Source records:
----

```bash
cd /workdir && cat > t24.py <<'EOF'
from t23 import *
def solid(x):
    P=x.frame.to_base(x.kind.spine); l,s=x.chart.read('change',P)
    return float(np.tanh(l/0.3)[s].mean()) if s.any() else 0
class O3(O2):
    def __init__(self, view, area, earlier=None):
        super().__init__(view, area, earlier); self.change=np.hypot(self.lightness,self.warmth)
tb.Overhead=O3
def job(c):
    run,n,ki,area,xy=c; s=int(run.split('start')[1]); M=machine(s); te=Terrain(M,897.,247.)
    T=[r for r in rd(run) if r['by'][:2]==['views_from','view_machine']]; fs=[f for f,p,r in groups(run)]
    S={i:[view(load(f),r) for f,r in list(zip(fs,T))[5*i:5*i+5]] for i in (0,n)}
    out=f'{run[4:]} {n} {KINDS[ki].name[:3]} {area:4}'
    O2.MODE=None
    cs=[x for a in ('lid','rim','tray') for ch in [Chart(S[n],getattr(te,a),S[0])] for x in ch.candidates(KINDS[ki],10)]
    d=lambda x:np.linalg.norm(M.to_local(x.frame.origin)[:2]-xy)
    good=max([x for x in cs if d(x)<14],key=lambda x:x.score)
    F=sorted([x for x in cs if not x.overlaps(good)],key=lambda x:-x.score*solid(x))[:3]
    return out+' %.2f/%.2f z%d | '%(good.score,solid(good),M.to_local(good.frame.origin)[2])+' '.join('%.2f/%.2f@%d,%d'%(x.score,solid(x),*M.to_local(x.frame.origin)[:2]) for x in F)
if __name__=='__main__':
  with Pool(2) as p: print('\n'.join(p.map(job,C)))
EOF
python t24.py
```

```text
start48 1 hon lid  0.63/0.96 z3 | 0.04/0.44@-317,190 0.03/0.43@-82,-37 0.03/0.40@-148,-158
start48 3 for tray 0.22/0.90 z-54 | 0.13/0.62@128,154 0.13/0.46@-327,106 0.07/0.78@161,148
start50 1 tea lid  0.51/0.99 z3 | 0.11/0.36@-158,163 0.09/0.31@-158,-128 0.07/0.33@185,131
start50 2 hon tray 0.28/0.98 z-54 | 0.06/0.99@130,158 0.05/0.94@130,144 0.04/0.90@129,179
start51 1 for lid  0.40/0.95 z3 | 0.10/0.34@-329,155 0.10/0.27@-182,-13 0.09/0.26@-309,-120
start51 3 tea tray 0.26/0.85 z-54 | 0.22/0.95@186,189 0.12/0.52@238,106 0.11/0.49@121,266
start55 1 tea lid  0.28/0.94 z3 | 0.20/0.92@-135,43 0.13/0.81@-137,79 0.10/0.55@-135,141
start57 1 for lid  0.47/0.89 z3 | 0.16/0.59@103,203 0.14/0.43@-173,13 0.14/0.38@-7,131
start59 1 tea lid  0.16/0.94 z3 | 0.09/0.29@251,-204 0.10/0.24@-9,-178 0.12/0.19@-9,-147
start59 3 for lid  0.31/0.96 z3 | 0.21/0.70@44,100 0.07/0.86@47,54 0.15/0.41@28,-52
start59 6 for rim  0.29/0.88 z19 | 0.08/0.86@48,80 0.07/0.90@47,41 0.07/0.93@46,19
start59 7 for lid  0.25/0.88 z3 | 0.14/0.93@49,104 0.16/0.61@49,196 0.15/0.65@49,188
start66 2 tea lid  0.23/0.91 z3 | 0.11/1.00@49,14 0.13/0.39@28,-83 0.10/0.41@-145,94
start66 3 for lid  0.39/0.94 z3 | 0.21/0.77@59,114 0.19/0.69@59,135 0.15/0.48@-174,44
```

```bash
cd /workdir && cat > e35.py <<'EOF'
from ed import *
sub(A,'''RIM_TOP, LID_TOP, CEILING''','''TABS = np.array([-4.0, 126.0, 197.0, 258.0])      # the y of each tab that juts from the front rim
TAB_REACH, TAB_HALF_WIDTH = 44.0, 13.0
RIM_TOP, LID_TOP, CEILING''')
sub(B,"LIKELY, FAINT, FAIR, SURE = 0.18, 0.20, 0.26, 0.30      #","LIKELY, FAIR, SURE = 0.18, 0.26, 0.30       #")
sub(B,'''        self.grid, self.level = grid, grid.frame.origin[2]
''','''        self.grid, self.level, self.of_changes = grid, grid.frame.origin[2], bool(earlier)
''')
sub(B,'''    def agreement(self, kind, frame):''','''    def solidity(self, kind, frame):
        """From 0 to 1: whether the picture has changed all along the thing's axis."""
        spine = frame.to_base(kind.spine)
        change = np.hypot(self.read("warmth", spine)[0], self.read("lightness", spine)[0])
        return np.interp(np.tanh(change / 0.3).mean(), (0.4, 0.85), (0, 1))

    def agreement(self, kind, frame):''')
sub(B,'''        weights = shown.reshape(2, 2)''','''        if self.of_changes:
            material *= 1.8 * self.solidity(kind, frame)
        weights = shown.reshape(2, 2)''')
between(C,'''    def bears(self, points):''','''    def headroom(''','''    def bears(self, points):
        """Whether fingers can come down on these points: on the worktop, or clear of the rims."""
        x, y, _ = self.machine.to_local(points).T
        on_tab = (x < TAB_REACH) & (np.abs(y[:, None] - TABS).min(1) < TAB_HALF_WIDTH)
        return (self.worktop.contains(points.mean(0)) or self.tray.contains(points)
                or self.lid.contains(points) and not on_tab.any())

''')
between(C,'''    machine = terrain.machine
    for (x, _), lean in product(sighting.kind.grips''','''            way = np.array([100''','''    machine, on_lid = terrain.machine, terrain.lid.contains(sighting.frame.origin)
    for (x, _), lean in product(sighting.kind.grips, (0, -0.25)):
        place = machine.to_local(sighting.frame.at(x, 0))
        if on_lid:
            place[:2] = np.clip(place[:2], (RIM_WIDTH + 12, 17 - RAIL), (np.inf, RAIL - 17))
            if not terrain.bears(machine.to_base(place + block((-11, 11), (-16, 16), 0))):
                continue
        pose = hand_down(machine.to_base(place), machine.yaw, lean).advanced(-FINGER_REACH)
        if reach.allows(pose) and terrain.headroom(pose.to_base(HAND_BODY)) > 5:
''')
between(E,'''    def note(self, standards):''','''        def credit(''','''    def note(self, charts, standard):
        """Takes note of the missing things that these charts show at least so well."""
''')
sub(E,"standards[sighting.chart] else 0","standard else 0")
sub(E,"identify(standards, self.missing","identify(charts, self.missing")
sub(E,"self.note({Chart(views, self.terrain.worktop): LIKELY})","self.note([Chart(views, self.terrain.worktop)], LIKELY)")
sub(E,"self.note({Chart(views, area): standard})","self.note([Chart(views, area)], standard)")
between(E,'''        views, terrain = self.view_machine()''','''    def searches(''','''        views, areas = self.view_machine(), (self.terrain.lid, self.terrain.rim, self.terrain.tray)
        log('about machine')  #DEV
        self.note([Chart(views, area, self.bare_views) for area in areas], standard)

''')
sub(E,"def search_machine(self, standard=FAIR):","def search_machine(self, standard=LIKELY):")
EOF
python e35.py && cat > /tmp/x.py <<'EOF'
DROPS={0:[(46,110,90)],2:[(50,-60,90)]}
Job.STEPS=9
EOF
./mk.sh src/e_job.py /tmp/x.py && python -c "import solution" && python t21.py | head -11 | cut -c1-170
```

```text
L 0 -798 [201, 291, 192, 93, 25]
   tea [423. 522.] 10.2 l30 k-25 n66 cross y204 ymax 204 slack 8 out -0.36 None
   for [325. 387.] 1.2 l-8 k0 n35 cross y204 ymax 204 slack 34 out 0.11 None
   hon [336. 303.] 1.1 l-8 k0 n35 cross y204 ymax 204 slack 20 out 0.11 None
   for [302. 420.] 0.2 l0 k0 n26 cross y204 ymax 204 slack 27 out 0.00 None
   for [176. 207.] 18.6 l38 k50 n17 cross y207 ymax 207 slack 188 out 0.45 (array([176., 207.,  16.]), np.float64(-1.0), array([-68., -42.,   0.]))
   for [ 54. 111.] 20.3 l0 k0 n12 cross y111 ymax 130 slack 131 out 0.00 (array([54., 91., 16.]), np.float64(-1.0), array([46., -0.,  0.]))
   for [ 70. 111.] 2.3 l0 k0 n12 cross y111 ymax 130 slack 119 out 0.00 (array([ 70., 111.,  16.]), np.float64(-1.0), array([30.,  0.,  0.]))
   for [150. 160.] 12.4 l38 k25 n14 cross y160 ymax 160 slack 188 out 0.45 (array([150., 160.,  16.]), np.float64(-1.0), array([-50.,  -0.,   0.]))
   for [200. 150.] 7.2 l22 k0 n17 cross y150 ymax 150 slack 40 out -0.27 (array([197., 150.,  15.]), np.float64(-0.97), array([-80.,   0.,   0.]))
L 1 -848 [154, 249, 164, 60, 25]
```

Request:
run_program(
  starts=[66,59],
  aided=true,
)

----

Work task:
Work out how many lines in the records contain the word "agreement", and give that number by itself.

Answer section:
2